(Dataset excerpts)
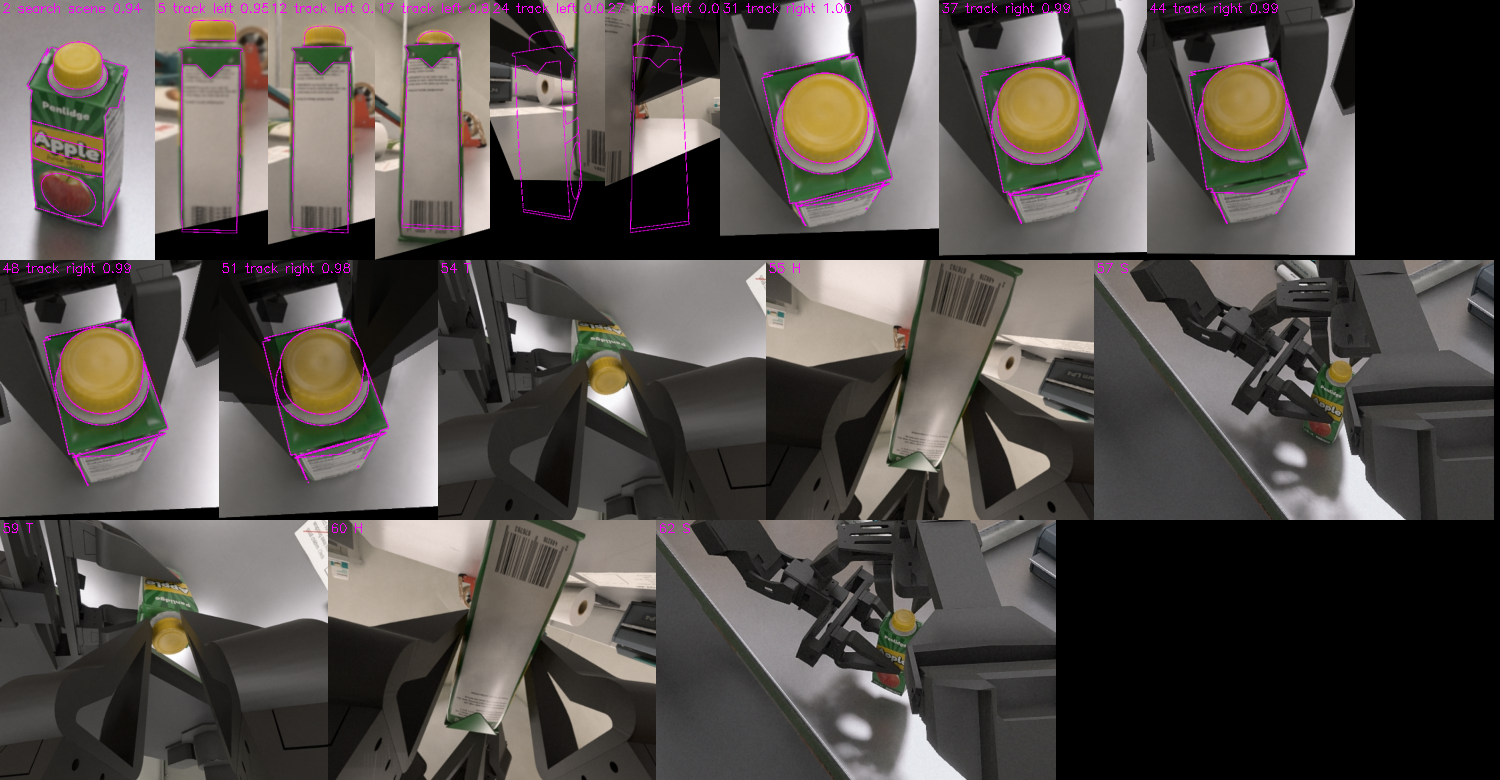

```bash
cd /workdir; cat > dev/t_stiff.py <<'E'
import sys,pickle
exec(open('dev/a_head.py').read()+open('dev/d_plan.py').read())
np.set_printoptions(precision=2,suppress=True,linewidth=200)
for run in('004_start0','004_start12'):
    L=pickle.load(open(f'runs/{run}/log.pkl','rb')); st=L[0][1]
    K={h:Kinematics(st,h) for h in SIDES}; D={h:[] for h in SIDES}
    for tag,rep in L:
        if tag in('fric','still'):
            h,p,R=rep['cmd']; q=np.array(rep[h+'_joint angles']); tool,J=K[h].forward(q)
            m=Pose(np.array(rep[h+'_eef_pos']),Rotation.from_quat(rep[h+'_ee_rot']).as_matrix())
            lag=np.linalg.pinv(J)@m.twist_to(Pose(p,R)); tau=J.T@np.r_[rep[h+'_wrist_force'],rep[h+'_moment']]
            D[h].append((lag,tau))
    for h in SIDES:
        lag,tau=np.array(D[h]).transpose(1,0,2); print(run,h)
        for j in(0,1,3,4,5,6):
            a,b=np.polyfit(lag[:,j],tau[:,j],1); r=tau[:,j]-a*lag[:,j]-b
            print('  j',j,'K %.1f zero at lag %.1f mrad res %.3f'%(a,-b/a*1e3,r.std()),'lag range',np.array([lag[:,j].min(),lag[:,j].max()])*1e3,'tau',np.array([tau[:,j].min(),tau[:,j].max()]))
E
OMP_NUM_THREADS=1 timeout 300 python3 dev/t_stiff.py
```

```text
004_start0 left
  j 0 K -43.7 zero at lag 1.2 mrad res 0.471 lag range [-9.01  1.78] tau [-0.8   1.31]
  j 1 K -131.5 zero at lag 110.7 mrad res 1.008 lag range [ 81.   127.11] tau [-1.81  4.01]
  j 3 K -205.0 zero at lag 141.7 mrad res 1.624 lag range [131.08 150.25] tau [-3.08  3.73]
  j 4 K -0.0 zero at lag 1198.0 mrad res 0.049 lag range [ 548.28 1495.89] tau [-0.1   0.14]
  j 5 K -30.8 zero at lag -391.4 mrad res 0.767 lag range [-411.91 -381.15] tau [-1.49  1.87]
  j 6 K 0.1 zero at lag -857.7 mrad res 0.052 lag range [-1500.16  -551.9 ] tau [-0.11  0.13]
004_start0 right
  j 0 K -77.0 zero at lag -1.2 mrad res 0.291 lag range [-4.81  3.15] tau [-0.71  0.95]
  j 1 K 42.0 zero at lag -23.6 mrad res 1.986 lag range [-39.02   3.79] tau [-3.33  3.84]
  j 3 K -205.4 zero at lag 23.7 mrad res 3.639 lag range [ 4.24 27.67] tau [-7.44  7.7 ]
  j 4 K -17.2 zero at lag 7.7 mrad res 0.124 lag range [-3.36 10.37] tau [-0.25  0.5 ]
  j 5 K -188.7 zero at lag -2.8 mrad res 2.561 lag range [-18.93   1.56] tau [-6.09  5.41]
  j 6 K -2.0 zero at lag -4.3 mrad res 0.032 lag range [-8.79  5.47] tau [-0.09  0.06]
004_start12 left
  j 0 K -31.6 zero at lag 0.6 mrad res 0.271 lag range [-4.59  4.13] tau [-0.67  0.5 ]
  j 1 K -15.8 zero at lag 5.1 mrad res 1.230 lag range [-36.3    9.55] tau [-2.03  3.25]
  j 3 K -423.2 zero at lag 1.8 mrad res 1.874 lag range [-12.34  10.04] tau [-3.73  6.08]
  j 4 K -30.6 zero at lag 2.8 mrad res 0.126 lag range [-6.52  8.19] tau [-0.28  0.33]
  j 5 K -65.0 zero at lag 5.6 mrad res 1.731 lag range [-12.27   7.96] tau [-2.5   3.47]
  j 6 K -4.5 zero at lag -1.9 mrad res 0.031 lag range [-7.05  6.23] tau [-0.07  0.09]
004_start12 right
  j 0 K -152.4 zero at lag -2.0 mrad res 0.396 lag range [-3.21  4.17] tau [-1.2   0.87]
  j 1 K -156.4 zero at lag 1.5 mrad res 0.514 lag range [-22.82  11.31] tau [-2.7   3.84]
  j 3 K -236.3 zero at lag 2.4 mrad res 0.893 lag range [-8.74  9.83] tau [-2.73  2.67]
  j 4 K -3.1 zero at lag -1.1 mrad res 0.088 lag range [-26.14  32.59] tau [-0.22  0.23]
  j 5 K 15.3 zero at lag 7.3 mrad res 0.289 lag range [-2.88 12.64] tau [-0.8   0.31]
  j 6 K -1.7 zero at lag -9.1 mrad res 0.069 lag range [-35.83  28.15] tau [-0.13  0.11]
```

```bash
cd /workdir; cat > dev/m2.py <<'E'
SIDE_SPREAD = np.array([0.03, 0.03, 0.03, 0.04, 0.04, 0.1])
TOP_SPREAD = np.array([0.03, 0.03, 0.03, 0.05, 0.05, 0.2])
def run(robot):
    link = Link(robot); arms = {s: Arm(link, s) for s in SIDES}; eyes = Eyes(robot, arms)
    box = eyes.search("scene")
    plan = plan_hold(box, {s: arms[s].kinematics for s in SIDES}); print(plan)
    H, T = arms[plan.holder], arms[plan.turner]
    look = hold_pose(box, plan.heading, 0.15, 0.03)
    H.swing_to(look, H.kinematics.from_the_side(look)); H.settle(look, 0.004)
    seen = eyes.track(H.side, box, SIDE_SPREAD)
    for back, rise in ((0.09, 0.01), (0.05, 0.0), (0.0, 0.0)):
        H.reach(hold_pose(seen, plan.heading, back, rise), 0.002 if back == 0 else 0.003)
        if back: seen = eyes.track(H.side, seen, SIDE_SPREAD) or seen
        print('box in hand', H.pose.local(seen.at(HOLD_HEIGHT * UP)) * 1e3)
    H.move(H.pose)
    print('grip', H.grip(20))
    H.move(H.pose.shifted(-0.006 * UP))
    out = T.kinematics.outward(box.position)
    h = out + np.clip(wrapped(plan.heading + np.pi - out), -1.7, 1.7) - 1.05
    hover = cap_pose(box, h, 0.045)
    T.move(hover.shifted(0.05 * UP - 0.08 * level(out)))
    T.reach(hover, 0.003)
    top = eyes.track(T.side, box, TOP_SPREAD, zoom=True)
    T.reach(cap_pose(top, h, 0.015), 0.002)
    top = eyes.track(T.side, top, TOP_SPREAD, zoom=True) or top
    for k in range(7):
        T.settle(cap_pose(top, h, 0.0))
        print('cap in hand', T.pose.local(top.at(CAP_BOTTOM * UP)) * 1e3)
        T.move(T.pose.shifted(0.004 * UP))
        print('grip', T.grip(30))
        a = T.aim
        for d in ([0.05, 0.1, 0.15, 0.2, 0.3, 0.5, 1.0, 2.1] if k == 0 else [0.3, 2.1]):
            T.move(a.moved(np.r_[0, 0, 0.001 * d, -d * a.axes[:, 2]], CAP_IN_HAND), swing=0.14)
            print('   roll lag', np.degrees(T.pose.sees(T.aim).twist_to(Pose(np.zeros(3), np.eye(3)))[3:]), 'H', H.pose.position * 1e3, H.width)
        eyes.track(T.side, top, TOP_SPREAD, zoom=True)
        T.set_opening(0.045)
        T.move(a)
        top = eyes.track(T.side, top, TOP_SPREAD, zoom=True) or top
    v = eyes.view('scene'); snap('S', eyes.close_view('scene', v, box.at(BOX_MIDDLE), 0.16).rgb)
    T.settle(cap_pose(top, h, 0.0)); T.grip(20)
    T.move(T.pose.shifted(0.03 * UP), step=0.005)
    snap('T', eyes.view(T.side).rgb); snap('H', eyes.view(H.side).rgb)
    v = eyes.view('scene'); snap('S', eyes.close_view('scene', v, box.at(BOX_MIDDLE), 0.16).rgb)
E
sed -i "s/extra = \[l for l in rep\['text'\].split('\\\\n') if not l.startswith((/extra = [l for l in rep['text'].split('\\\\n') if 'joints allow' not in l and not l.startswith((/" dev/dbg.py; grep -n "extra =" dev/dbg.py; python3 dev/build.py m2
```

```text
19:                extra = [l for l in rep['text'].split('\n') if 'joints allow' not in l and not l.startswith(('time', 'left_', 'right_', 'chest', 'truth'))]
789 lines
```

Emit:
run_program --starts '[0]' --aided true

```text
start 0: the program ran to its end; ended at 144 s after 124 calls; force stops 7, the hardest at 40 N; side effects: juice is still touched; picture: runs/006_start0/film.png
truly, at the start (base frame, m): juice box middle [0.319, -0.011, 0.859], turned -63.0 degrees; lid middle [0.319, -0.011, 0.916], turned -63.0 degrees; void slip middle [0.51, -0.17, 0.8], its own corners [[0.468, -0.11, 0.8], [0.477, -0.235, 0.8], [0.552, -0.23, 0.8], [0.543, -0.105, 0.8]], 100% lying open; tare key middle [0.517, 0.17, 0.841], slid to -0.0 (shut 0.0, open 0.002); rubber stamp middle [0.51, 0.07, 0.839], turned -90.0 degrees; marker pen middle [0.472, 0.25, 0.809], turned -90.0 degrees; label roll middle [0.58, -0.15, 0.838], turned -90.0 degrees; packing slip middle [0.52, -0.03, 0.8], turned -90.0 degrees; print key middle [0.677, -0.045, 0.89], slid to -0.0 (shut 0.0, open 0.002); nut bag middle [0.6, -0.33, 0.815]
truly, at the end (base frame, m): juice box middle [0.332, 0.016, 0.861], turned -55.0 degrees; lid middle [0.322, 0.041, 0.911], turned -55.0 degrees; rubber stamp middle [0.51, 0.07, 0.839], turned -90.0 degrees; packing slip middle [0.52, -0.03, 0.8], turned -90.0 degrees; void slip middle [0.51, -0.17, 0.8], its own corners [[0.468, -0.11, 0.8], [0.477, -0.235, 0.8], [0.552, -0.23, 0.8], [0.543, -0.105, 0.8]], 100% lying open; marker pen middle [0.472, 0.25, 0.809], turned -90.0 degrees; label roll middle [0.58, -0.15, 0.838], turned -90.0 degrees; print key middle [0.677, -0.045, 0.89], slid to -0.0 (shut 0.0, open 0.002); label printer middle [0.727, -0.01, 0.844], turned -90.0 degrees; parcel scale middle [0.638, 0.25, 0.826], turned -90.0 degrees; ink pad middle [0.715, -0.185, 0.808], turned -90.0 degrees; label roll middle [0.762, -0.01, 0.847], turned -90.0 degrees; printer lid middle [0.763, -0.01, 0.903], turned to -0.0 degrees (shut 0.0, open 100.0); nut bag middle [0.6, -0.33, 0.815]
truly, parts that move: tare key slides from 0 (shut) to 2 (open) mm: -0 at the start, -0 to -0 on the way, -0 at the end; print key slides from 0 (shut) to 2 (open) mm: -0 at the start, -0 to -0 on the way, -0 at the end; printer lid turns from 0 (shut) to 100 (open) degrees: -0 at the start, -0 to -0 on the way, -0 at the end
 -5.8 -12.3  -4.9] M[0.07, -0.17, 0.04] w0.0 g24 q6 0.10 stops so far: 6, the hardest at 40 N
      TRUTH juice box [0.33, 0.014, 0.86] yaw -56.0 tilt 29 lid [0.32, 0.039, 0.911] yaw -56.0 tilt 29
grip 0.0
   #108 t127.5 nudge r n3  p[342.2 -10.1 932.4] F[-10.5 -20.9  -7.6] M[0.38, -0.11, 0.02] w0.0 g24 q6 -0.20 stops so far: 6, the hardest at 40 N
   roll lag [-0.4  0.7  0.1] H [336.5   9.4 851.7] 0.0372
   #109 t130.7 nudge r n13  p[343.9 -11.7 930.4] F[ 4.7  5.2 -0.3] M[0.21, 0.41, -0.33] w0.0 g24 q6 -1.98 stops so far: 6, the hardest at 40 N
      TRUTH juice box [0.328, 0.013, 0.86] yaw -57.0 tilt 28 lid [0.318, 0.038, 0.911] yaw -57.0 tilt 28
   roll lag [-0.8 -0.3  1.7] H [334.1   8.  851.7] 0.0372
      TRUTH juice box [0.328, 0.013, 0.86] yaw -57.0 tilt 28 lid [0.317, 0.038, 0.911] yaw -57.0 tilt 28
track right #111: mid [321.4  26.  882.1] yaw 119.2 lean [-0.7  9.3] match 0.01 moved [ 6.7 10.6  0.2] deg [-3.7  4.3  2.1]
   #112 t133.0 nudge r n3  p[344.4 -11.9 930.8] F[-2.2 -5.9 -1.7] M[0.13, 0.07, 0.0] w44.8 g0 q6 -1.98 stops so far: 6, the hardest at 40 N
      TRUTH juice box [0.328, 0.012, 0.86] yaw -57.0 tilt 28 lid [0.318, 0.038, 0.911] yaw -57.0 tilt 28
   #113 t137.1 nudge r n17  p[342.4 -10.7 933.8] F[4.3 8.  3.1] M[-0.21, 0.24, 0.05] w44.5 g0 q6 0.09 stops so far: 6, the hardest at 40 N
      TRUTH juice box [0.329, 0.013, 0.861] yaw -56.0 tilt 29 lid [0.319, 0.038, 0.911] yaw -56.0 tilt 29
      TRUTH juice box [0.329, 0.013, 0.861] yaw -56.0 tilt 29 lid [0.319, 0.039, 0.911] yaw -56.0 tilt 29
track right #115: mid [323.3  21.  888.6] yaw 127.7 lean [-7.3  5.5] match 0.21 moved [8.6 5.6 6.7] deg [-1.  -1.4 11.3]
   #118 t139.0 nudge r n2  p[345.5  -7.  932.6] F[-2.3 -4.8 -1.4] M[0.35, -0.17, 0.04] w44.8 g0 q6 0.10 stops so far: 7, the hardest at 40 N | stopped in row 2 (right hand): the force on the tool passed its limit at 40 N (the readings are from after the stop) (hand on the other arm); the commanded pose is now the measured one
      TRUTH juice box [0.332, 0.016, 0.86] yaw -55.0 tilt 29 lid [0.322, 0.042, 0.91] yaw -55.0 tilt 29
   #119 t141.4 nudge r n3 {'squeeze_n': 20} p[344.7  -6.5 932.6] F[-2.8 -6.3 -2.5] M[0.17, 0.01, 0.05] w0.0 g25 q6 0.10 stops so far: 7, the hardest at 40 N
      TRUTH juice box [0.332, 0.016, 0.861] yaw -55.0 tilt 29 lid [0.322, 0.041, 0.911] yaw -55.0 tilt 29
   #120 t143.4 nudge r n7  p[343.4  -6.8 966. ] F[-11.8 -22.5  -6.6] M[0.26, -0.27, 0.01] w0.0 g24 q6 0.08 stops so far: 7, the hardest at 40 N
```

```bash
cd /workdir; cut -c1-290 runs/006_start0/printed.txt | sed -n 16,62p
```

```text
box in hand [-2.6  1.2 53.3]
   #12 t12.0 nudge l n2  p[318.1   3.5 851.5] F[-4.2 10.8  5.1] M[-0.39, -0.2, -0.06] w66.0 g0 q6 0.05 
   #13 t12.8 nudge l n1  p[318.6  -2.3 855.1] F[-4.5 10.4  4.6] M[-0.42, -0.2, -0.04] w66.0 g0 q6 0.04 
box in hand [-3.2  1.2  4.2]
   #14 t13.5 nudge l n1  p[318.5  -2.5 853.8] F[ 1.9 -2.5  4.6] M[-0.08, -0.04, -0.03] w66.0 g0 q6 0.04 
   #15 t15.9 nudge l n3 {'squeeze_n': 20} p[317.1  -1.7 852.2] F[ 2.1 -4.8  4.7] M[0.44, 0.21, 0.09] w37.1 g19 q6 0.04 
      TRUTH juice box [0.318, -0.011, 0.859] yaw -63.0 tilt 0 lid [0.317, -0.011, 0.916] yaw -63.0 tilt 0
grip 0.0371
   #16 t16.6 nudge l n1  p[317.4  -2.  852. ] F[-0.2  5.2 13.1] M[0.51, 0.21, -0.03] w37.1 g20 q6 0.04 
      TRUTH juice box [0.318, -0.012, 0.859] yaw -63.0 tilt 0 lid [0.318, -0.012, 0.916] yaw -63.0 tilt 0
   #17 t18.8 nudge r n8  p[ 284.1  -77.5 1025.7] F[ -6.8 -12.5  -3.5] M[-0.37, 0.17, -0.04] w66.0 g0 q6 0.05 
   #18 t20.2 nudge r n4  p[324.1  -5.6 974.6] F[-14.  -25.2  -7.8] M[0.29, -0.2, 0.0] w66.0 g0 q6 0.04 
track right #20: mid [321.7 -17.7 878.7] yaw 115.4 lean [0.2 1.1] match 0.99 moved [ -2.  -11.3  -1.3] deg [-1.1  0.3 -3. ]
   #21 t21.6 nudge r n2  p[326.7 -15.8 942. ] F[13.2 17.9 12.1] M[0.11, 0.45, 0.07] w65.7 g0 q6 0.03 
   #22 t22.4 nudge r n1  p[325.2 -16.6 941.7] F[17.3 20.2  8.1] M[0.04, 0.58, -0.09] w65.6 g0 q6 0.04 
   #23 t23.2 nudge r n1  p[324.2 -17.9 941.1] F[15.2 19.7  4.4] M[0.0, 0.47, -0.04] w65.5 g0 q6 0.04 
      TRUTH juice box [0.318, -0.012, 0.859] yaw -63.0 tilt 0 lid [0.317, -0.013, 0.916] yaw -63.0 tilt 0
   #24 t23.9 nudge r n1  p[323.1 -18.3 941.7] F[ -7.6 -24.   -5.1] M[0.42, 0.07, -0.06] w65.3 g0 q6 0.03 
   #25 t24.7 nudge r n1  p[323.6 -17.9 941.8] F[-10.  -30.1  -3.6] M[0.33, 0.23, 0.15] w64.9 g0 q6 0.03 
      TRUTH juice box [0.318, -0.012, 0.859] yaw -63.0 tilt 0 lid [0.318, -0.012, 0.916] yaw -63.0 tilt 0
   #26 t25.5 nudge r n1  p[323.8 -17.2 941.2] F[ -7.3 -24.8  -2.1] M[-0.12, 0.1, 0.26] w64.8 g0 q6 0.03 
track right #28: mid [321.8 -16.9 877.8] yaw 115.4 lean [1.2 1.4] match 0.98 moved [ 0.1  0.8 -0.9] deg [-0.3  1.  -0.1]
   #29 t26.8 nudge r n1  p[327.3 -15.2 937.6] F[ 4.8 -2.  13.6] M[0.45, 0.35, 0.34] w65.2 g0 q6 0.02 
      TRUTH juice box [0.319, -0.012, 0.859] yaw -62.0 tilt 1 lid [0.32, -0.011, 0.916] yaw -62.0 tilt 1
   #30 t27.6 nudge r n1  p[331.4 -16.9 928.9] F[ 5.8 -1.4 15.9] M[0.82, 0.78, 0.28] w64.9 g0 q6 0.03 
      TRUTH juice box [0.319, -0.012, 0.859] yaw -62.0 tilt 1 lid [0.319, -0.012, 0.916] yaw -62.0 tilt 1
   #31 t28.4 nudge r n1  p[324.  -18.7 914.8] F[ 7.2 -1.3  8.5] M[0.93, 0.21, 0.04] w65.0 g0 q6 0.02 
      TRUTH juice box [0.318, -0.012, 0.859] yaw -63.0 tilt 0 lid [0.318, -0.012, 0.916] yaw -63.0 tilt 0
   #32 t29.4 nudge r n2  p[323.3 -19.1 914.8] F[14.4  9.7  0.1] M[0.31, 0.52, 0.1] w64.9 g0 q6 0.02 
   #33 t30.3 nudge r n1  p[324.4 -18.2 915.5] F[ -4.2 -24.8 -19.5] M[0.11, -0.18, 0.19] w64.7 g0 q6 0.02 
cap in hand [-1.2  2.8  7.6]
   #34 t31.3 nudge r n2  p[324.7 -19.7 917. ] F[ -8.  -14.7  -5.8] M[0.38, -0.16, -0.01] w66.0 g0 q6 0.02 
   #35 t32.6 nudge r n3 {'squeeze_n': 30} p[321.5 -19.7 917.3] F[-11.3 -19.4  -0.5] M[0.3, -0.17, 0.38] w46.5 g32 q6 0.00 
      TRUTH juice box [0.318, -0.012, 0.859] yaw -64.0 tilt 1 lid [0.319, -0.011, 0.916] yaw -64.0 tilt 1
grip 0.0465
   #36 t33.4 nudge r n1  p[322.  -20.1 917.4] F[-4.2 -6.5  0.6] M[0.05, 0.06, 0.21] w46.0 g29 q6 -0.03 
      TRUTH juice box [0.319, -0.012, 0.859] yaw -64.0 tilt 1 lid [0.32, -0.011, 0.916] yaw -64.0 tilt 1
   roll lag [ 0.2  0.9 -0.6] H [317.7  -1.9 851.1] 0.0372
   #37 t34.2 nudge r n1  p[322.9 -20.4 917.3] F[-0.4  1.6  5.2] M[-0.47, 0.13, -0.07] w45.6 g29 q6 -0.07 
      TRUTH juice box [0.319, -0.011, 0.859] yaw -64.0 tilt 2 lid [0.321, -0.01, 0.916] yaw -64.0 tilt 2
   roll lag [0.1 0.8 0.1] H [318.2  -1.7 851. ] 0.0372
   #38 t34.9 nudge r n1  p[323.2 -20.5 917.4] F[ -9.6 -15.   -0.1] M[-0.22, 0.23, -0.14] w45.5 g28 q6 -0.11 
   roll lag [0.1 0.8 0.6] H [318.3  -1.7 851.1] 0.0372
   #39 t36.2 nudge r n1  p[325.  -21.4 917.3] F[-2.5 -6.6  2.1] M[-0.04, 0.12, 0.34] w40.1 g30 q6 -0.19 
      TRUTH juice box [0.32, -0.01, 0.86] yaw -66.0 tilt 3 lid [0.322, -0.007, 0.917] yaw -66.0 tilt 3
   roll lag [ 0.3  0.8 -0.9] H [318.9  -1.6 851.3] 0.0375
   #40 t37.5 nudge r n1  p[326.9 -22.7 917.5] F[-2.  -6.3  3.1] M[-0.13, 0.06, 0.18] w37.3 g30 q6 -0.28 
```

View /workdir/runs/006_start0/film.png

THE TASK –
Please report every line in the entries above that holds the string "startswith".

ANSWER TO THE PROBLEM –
sed -i "s/extra = \[l for l in rep\['text'\].split('\\\\n') if not l.startswith((/extra = [l for l in rep['text'].split('\\\\n') if 'joints allow' not in l and not l.startswith((/" dev/dbg.py; grep -n "extra =" dev/dbg.py; python3 dev/build.py m2
19:                extra = [l for l in rep['text'].split('\n') if 'joints allow' not in l and not l.startswith(('time', 'left_', 'right_', 'chest', 'truth'))]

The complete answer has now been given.